When I first learned to feel without touching anything, it was the beginning of the deep experience of letting go.   It was only a short while before I could stare without seeing anything, and I began to suspect that my mind was actually in charge of my senses.   Now I could choose to put myself in a state of mindlessness, immersed in a relaxed state with no imagination at work.  I often tell my imagination to take a break, sit this one out.

The paradox for me has been that my senses then seemed to come alive and vibrant, ready for action.    I soon could focus all my awareness on anything that I wanted to touch or gaze at.   For me, it was as if I was feeling more than the surface of my large maple or the coolness of the granite counter top.   The sidewalk suddenly leapt up to meet me when I walked on it, the road in front of my car took on a substance I had never seen before.

With this awareness came an immense feeling of joy.  It was like being swept away with a wave of open-hearted affection.    I realized that I had accidentally begun to learn how to look with a loving gaze, to touch with a loving touch.   The gate of my senses did in fact swing both ways.

Now, when I am paying attention, every action I take becomes sacred.   Touching the sidewalk  not only affects me.   That touch becomes my act of love, respect for what the sidewalk is, an acknowledgment of what it really is.

I can see more things as they actually are, and not as I imagine them.  I see the granite top in my bathroom as it emerged from a sleep of millions of years in the ground.   I touch my large maple and feel its massiveness and old age.   I watch people getting on the bus and see so much more than I use to be able to know.   To see and touch in this way is a warm gift I often receive.  My senses bring me great joy.

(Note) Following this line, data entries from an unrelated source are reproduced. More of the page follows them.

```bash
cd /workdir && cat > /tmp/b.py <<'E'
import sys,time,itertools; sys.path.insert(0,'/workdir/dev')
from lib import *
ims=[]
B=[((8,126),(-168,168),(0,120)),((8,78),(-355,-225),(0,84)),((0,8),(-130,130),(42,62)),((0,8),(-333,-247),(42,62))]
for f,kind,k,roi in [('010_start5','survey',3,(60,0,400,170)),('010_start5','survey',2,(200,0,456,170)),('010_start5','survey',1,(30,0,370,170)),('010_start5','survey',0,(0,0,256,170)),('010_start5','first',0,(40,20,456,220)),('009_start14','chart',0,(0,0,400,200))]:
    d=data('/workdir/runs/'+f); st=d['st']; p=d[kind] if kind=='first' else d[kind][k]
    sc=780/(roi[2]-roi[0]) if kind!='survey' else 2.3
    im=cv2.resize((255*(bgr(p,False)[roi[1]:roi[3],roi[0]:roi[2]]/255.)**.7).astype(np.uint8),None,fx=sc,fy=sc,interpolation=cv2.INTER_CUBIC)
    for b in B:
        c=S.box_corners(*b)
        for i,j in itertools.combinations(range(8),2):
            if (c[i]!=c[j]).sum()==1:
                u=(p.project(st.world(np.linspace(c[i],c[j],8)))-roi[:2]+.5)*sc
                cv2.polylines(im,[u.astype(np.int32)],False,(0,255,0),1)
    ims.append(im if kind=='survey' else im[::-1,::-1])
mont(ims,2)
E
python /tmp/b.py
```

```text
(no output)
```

Once I tell my senses to touch or see this way, the outcome is inevitable.  Learning to be aware is not only a wake-up call to my senses.   It also awakens my heart.   My mindful act of respect is equally an act of love.   My sight and touch are so much more vibrant and my heart falls into love so often each day that it almost seems normal and commonplace.

I actually think  that what I am discovering is normal for humans.